In 2012, the FTC accused Wyndham Hotels of failing to use reasonable efforts to protect consumer information after hackers broke into Wyndham’s corporate computer systems and stole credit card numbers. The FTC brought an enforcement action in federal court in New Jersey, asserting (among other things) that Wyndham’s allegedly inadequate cybersecurity was “unfair” in violation of the FTC Act.
Wyndham moved to dismiss the complaint on various grounds, including that the FTC lacked authority to regulate cybersecurity through the FTC Act’s “unfairness” prohibition. It also argued that the FTC had not provided notice of the cybersecurity standards it purported to enforce. Although denying the motion to dismiss, the district court certified (and the Third Circuit accepted) two questions for interlocutory review: (1) whether the FTC has the authority under Section 5 of the FTC Act to pursue an unfairness claim for allegedly inadequate cybersecurity; and (2) whether Wyndham had fair notice that its specific cybersecurity practices could be declared “unfair” under the Act.
The Third Circuit first considered Wyndham’s argument that the FTC had failed to plead “unfair” practices within the plain meaning of that term. Relying on the specific allegations made by the FTC, the Court rejected Wyndham’s arguments, concluding in part that the FTC’s allegations would meet even the standards Wyndham had proposed for interpreting the term “unfair.”

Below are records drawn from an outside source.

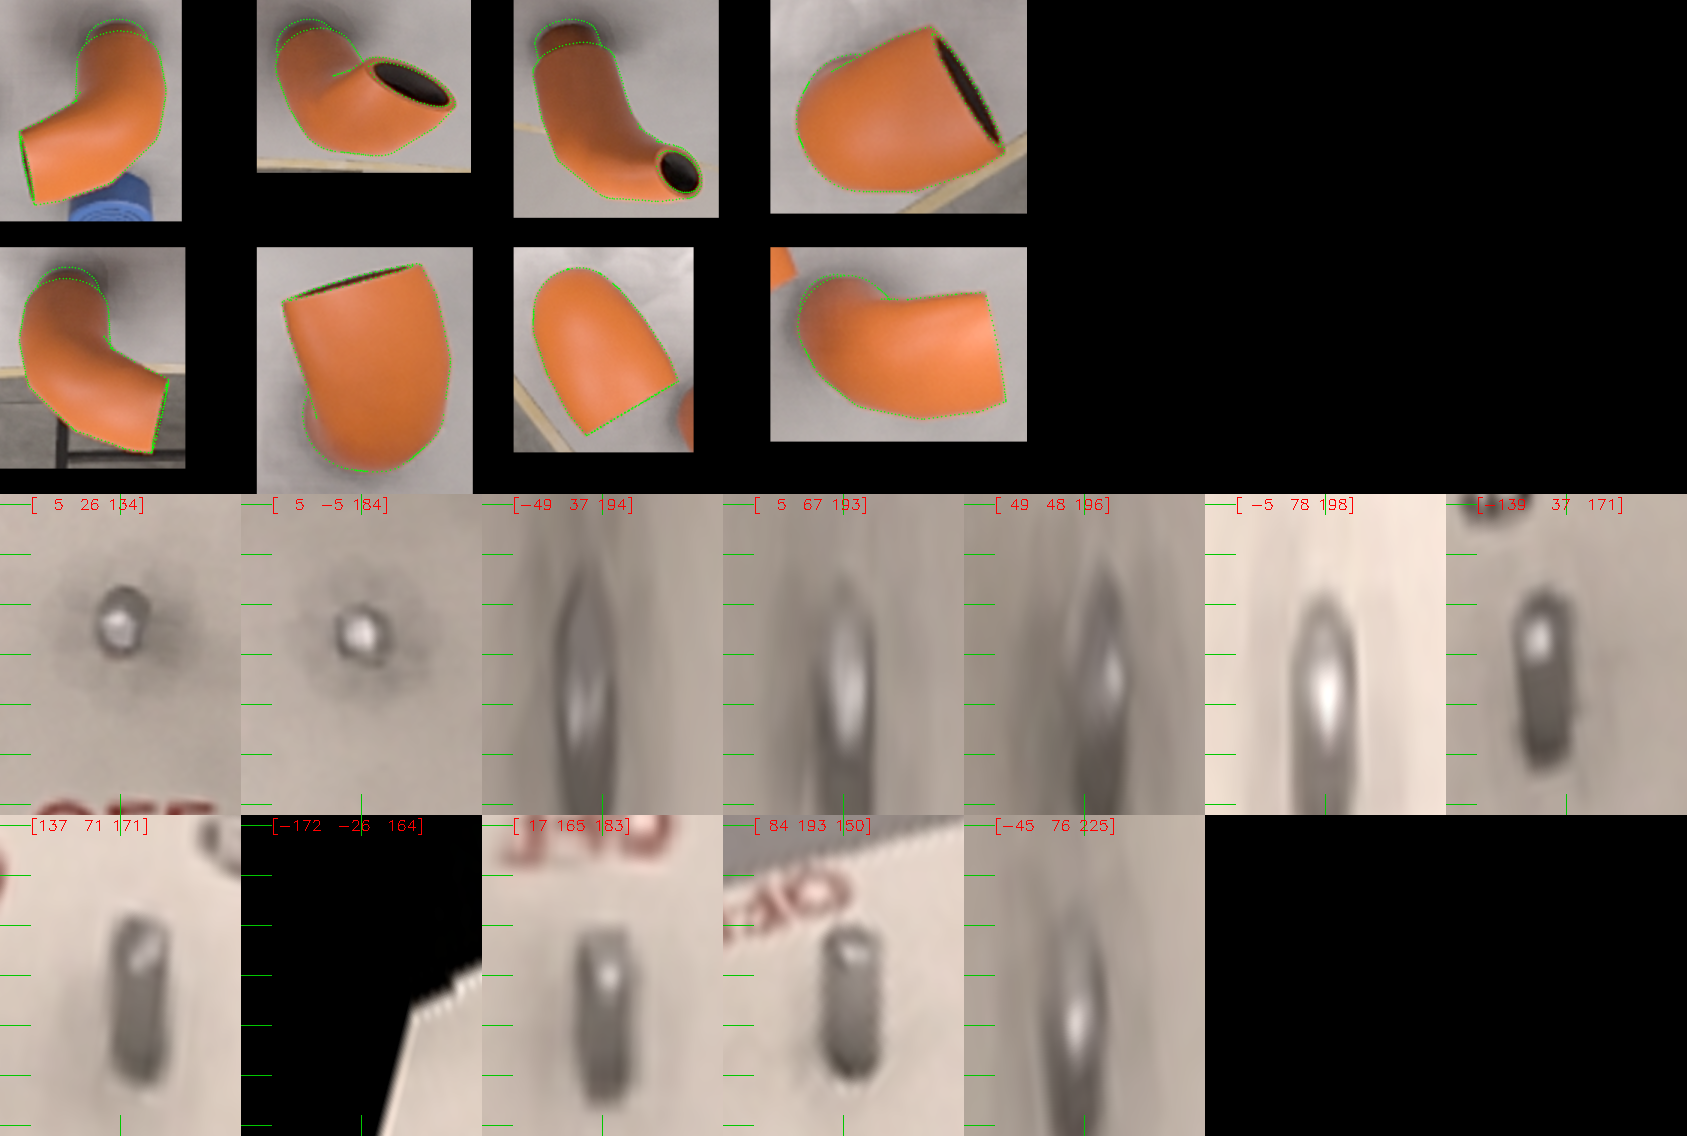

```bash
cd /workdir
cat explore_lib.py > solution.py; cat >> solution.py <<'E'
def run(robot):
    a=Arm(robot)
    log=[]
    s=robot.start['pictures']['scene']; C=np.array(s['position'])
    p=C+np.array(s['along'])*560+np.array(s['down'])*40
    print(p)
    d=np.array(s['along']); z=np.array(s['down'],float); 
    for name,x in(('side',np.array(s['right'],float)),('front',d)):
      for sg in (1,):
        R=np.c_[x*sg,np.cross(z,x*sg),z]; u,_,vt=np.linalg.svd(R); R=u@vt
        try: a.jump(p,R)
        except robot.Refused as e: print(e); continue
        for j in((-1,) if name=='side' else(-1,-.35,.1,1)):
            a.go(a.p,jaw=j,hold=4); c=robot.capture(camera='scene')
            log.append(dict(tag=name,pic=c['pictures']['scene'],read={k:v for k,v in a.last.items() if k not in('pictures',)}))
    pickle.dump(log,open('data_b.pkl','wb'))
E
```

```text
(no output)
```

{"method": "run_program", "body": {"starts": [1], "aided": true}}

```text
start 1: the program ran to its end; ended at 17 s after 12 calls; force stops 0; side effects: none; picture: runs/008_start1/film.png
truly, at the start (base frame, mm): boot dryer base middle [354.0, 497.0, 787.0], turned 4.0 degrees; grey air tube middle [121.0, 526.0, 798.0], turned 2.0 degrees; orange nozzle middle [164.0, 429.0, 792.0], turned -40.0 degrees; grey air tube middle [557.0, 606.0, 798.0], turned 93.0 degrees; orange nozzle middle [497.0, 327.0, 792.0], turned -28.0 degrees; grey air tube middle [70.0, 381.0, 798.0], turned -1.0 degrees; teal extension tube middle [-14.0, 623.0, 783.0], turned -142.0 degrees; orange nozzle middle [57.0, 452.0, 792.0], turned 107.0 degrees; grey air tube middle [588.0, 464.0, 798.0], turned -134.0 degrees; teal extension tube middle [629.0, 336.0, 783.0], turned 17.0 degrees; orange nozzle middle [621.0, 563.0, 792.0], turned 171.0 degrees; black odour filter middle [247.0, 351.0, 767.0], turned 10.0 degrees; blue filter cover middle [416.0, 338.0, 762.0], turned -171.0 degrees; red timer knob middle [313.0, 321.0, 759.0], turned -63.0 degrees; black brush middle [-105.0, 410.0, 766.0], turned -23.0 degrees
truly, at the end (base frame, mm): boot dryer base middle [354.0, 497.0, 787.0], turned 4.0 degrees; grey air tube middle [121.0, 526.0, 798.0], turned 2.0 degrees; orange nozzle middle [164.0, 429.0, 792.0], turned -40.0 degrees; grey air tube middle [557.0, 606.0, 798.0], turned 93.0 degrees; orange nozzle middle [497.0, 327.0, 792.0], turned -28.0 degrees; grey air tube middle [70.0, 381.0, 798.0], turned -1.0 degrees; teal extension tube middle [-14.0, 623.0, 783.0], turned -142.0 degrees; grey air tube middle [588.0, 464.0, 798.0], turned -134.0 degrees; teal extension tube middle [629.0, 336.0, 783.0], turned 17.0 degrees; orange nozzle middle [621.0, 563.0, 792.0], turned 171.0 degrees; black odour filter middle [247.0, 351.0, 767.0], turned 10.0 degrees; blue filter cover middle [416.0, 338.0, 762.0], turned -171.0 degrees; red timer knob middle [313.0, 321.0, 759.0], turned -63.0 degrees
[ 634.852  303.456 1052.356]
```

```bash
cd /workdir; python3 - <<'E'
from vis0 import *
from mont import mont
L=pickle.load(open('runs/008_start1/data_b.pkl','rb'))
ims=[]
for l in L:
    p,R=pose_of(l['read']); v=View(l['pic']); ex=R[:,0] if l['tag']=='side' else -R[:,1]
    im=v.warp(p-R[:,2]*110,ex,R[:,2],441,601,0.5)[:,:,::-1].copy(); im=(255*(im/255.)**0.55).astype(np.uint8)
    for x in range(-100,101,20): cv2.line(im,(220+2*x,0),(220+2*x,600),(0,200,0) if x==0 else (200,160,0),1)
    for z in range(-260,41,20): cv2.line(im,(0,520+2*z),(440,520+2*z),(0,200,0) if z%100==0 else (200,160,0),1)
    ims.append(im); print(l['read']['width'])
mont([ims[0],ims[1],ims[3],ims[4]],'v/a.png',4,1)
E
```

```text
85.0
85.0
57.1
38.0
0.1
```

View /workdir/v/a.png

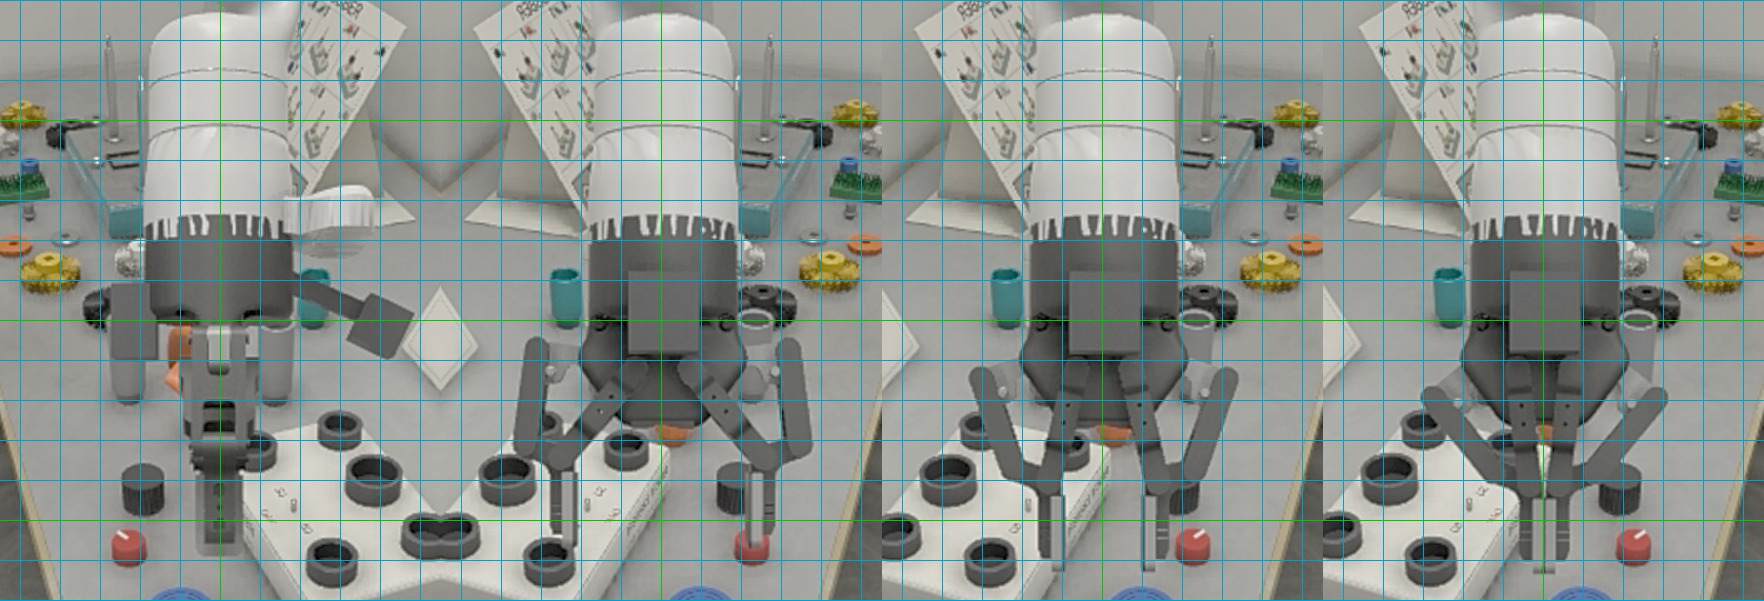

Next, the Court of Appeals considered Wyndham’s argument that the FTC Act should not be construed to permit regulation of cybersecurity given Congress’ more recent passage of industry-specific statutes mandating the creation of data security requirements (such as the Gramm-Leach-Bliley Act, Fair Credit Reporting Act, and the like). The court concluded that this later legislation did not conflict with the FTC Act, nor was the enactment of those statutes “inexplicable” in light of the FTC’s asserted authority under the FTC Act. In addition, the court concluded that the FTC’s push for additional statutory authority to regulate cybersecurity did not imply that it lacked the authority it asserted in this case.
Finally, the Third Circuit considered Wyndham’s argument that it lacked notice of what specific cybersecurity practices were necessary to avoid liability. The court concluded that, because the court was interpreting the FTC Act itself in the first instance rather than the FTC’s own interpretation of the Act or a regulation implementing the Act, Wyndham was entitled only to “fair notice of what the statute itself requires,” not “ascertainable certainty” of “the FTC’s interpretation of the statute.” The Court of Appeals found the former standard satisfied here, in large part based upon a comparison of the types of cybersecurity claims that the FTC had brought against other defendants in earlier cases to the types of claims the FTC is asserting against Wyndham.
The Third Circuit’s opinion is likely to herald further FTC enforcement actions brought under the FTC Act’s “unfairness” provision. Likewise, the decision is likely to prompt further discussions in Congress of the use of FTC enforcement actions to set national cybersecurity policy in the absence of more specific Congressional direction. Businesses that hold consumers’ personally identifiable information consequently should continue to monitor FTC activity in this area as they consider their cybersecurity practices and policies in the face of substantial cyber threats.